Ironically, book #32 from last year was A Yellow Raft in Blue Water, by Michael Dorris. I wonder, more often than I can believe, how Erdrich handled Dorris' suicide, in her writing and in her life.

The Painted Drum is written almost like a series of short stories that are all held together by, yes, the painted drum. The drum itself is so alive that it too must be considered a character throughout, and the stories that are told are heartbreaking, believable, and true. Never once was my "Hmmm...really?" flag raised; moreover I found myself wanting more of all of the characters, feeling a sadness at the close of one section but then replacing it with joy at seeing characters that I had been missing for several chapters.

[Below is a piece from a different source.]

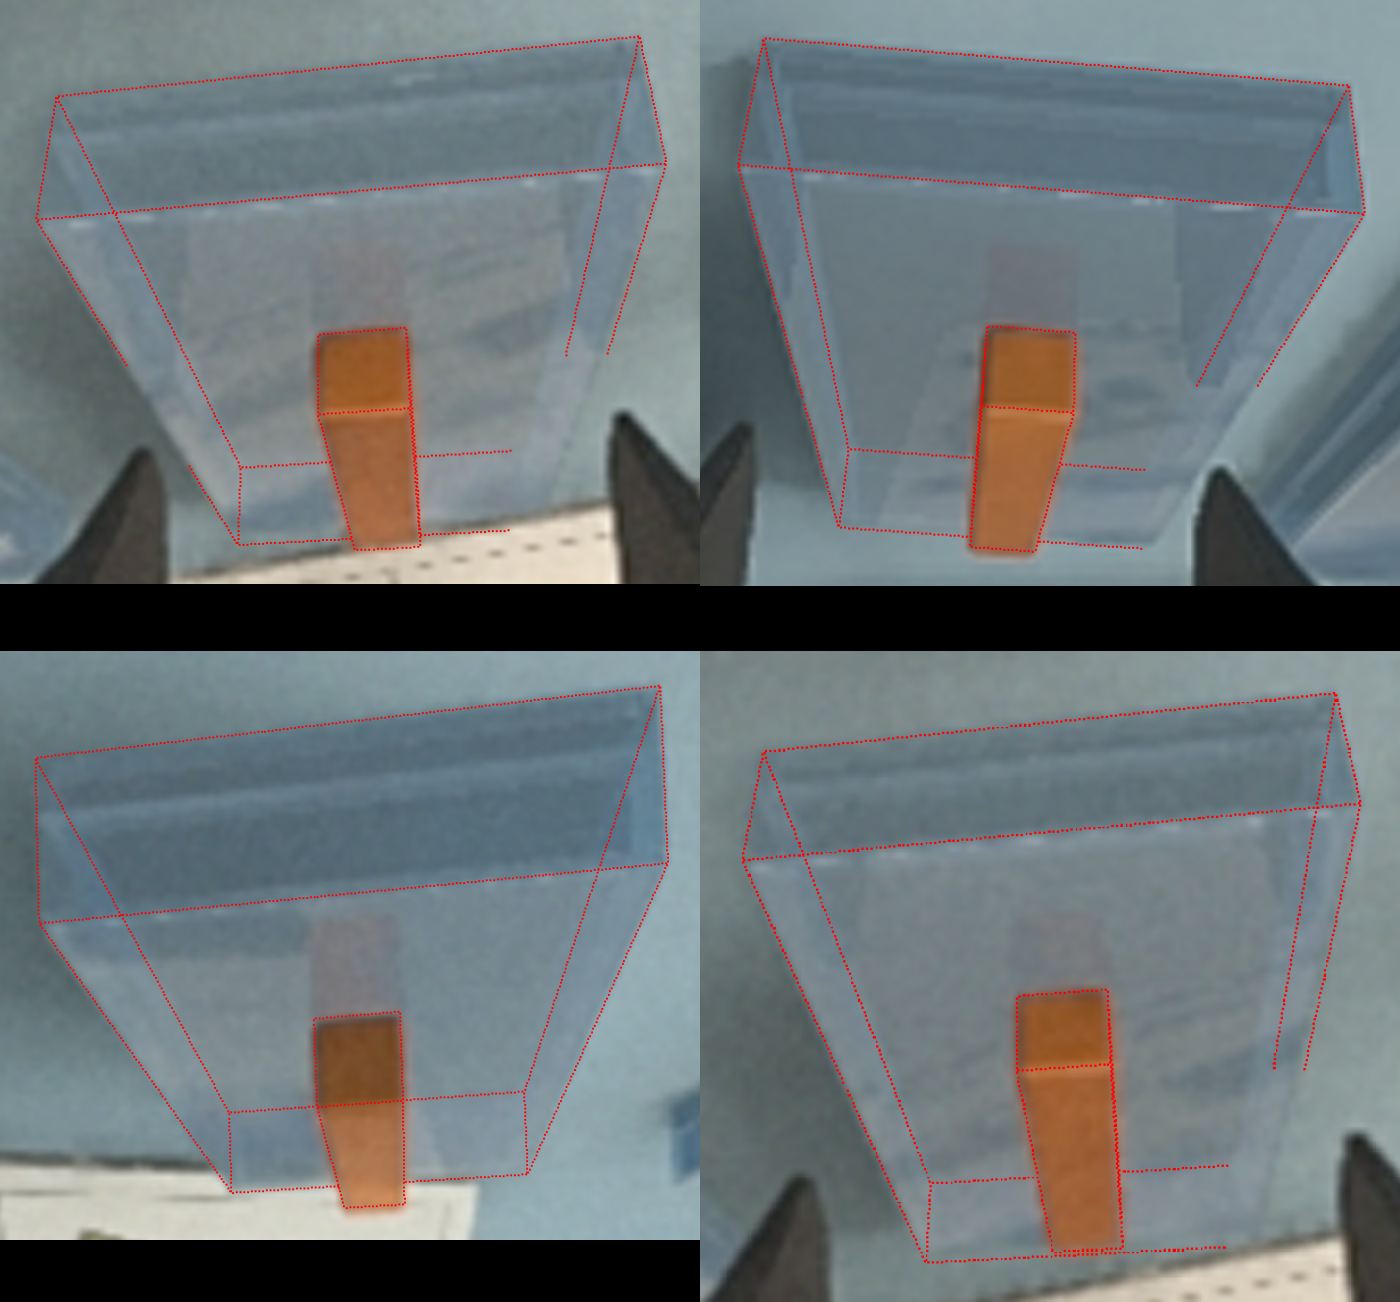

What stood out for me the most was the way that Erdrich took a story of tradition, of the past, and mixed it with modern characters, then made it general enough that I saw myself in this story. There is so much to learn, and sometimes the answers come in something as simple as spending the night at a man's house for the first time, as Faye Travers did, or in learning to listen to the drum.

This passage took my breath away for its truth and its hope...and I leave you with it.

Life will break you. Nobody can protect you from that, and living alone won't either, for solitude will also break you with its yearning. You have to love. You have to feel. It is the reason you are here on earth. You are here to risk your heart. You are here to be swallowed up. And when it happens that you are broken, or betrayed, or left, or hurt, or death brushes near, let yourself sit by an apple tree and listen to the apples falling all around you in heaps, wasting their sweetness. Tell yourself that you tasted as many as you could.